Langone noticed a short, dark-haired man in his twenties walking down the steps from the upper parking lot. He had two cameras around his neck; one was large with a telephoto lens attached, and the other was compact. The man approached a uniformed officer and removed a notebook and pen.
Her phone rang again. “That was quick,” Langone said.
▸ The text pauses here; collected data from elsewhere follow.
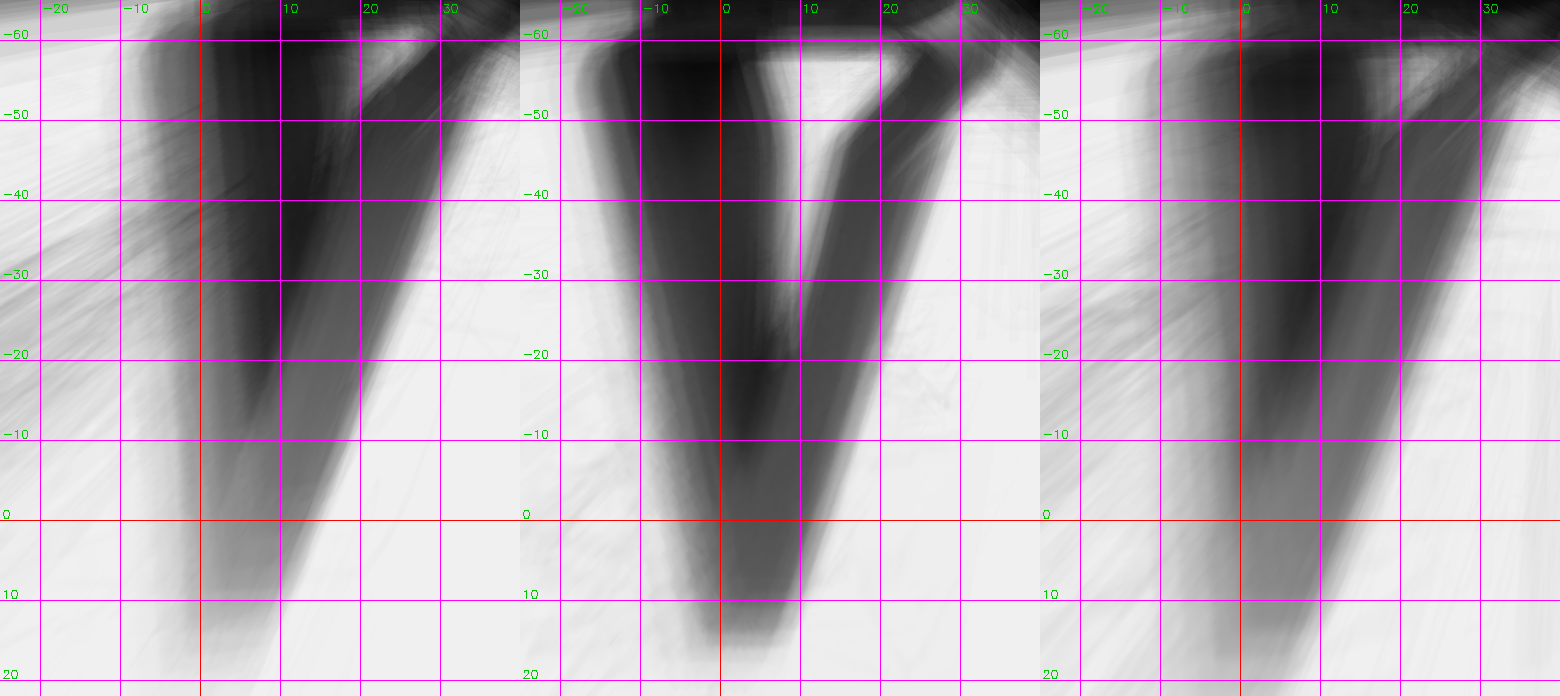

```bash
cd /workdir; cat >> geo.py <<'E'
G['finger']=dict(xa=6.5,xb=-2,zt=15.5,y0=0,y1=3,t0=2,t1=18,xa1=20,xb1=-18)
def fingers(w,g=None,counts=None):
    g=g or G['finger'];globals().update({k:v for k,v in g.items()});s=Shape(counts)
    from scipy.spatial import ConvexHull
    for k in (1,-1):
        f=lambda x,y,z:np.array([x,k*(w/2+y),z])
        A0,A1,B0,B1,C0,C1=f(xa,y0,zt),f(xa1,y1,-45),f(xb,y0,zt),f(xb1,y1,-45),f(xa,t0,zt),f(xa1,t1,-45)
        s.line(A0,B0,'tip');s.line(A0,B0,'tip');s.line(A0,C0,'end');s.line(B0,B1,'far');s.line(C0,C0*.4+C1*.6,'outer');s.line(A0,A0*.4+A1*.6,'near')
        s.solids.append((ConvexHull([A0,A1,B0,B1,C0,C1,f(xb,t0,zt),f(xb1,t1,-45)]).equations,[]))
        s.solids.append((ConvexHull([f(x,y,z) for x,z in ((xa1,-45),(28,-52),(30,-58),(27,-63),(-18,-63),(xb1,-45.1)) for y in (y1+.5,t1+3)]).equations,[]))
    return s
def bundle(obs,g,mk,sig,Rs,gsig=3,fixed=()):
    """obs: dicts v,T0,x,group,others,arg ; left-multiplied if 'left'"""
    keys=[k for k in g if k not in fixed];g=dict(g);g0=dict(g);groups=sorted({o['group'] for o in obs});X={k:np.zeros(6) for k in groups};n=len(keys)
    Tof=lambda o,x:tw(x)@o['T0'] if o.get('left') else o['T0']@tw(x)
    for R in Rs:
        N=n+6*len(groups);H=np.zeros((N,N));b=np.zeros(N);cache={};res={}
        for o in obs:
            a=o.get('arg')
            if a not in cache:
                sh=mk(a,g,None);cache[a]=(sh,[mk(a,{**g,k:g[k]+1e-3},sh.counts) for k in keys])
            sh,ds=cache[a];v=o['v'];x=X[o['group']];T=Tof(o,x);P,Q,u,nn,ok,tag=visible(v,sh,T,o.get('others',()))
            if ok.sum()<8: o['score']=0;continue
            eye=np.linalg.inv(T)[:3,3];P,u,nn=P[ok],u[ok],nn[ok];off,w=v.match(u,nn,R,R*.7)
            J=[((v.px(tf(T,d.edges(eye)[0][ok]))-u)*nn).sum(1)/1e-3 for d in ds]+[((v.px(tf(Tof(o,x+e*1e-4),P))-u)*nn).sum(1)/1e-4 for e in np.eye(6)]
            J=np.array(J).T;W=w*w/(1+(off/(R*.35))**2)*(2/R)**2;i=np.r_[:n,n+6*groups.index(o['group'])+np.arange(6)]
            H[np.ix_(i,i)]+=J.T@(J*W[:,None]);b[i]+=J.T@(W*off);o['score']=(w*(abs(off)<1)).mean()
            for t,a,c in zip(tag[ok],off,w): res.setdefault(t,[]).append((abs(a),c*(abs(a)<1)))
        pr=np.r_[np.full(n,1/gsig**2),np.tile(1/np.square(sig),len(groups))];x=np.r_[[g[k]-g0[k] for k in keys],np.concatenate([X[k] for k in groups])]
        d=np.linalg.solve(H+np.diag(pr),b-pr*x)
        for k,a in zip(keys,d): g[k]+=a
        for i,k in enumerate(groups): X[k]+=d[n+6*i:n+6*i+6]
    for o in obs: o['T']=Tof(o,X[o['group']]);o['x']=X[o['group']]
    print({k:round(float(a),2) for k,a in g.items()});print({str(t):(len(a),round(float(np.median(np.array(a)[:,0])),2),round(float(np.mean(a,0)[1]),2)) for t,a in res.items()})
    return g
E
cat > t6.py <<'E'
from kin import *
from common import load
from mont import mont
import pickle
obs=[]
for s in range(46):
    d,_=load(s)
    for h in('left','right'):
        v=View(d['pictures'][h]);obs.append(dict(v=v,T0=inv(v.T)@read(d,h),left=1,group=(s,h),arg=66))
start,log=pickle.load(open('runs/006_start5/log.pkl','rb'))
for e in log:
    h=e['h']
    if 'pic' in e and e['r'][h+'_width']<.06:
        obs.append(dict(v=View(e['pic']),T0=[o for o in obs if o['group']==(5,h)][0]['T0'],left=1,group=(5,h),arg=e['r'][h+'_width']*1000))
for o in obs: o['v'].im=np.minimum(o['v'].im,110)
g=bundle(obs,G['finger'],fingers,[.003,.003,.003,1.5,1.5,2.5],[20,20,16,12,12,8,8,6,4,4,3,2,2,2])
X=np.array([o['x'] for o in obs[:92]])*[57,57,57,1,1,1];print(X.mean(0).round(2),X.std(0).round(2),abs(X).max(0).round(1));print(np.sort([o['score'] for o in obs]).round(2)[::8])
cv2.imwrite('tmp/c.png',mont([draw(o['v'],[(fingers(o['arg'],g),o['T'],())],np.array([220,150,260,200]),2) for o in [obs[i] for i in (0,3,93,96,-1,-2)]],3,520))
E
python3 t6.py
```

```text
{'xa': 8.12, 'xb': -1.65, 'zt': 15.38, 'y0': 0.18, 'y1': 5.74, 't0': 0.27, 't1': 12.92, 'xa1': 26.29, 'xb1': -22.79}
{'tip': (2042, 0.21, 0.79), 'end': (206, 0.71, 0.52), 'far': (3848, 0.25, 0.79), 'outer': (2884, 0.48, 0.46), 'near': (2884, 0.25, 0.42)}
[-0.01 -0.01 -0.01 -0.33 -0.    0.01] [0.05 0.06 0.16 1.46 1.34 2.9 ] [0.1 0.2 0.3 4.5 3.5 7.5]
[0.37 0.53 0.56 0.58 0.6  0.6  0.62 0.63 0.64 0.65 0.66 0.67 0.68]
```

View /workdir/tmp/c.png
“Her name is Assistant US Attorney Faith Colter,” Martin said. “She’s coming down from Boston. Can you hang out until she shows up? Our boss wants us to offer any help we can to our federal friends.”
“Crap. I may go grab a coffee now.”
“You’ll need it. This Colter woman is a tough cookie. The dentist had lots of friends.”
“Had?”
“Yes, had. If he’s not hiding on the boat, he’s lobster food at this point. Colter said the Coast Guard’s pretty sure they won’t find him in this weather.”
“Okay.” Langone stared at the boat and thought, Hiding? Is that possible?
The Big Bite was a large, fancy boat. Could Dr. Soucy be hiding on it somewhere? Or is his waterlogged body being dragged down to the ocean floor by a feisty tuna?